2024, iklim değişikliği konusunda nasıl bir yıl olacak, dünya nelerle karşılaşacak? Al Ain Türkçe Özel
Sıcaklık rekorunun kırıldığı 2023’ün sonlanmasıyla birlikte 2024’te dünyamızı nelerin beklediği konusu merak edilmeye başlandı. Bazı uzmanlar sıcaklık rekorunun 2024’te de üst seviyede tekrarlanabileceği belirtirken kayda değer gelişmeler yaşandığı da aşi
2023, iklim krizinin etkilerini oldukça sert şekilde gördüğümüz bir yıl oldu.
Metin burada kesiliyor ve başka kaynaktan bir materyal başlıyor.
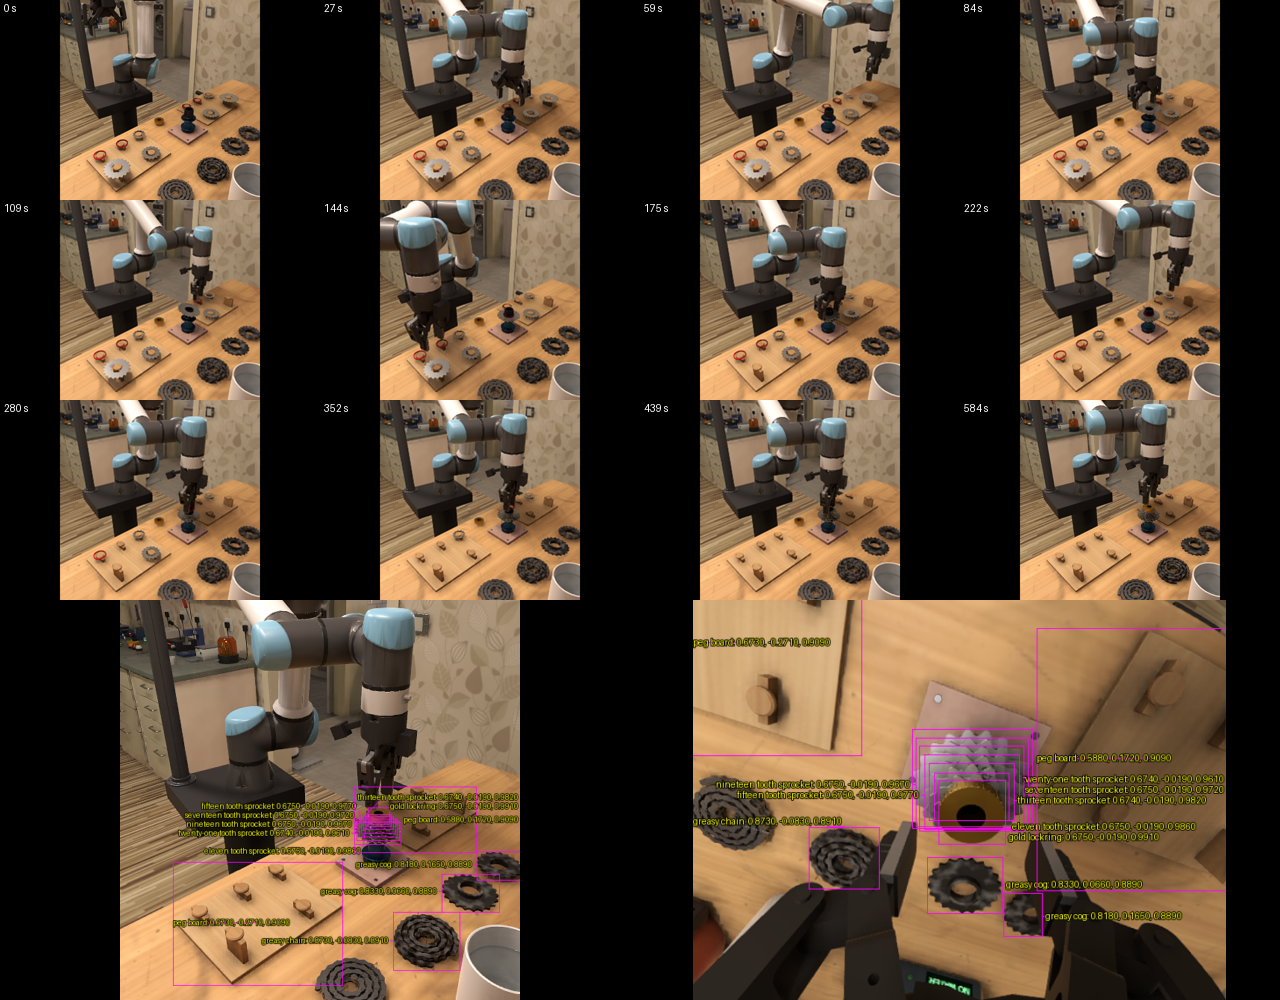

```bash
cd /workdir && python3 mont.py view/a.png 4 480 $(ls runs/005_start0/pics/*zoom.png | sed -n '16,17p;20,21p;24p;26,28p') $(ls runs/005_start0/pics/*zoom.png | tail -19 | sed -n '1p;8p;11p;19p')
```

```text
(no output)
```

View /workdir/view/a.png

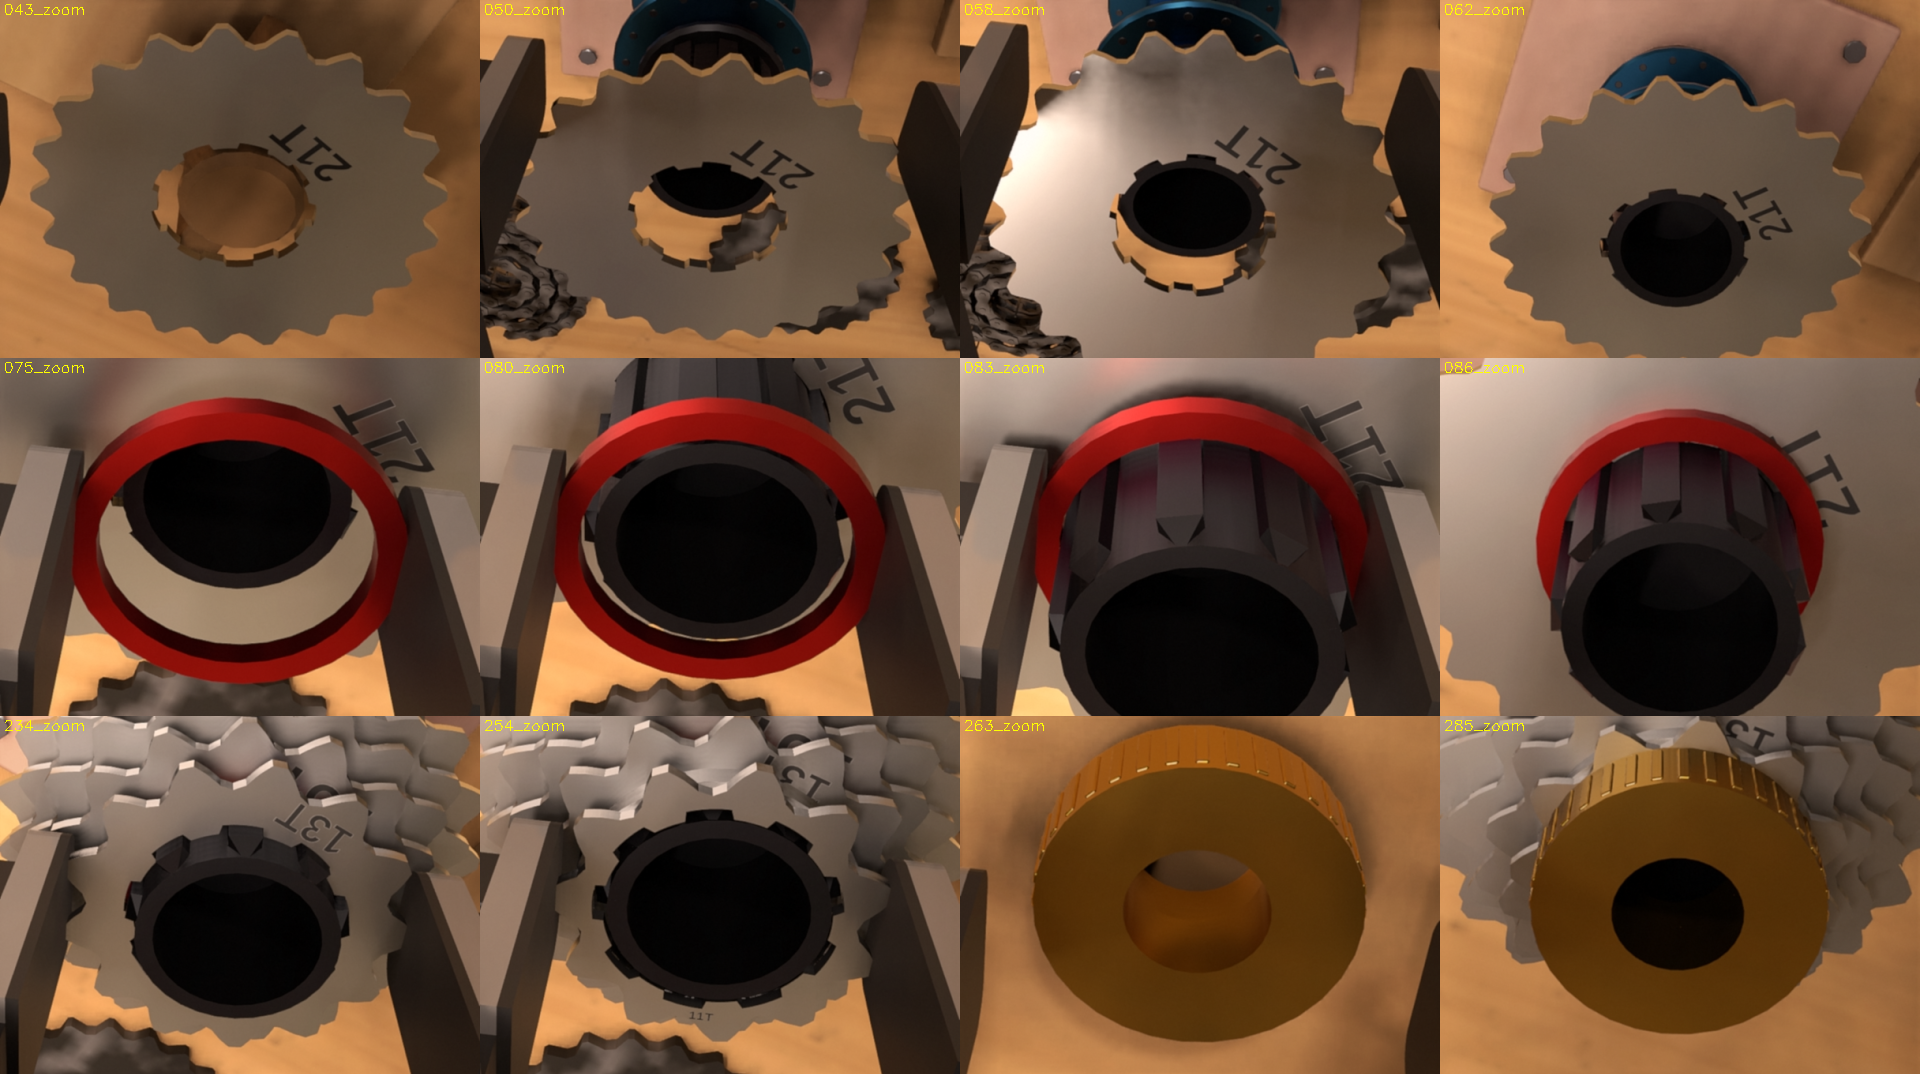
İklim krizi her alanda dünyayı etkilemeye devam ederken küresel sağlık kuruluşları, insan kaynaklı iklim krizinin halk sağlığı için büyük bir tehdit olduğunu ilan etti.
2023’ü iklim krizi kaynaklı yangın, sel, taşkın ve kuraklık gibi afetlerle geçirdik ancak birçok dünya devletiyle gerçekleştirilen COP28 gibi konferanslar da sık sık gündeme geldi.
İklim krizinin etkilerini sert bir şekilde görmek insanları ve uzmanları ona karşı önlem almaya teşvik etti.
2024’TE NELER BEKLENİYOR?
İklim Kliniği Bilim Kurulu Üyesi Prof. Dr. Levent Kurnaz, 2023 yılında kırılan sıcaklık rekorunun, 2024 yılında üst seviyede tekrarlanabileceğini belirtti.
Kurnaz Daha önce yaşanan en yüksek sıcaklık ise 24 Temmuz 2022 ve 13 Ağustos 2016’da ölçülen 16,92℃ idi. Ancak unutmayalım, el Nino, yani sıcaklıkların ortalama artışın da üzerine çıkacağı dönemi henüz görmeye başlamadık, yalnız o etkiyi yavaş yavaş görmeye başladığımızda bu rekor sıcaklıklar artarak devam edecek. Daha şimdiden 2024 yılının tarihteki en sıcak sene olabileceğini söylemek mümkün” dedi.
Prof. Dr. Emine Didem Evci Kiraz ise, UVR ışınlarının başta göz olmak üzere vücudun birçok bölgesini etkileyebilecek kanser çeşitlerini artırabileceğini söyledi.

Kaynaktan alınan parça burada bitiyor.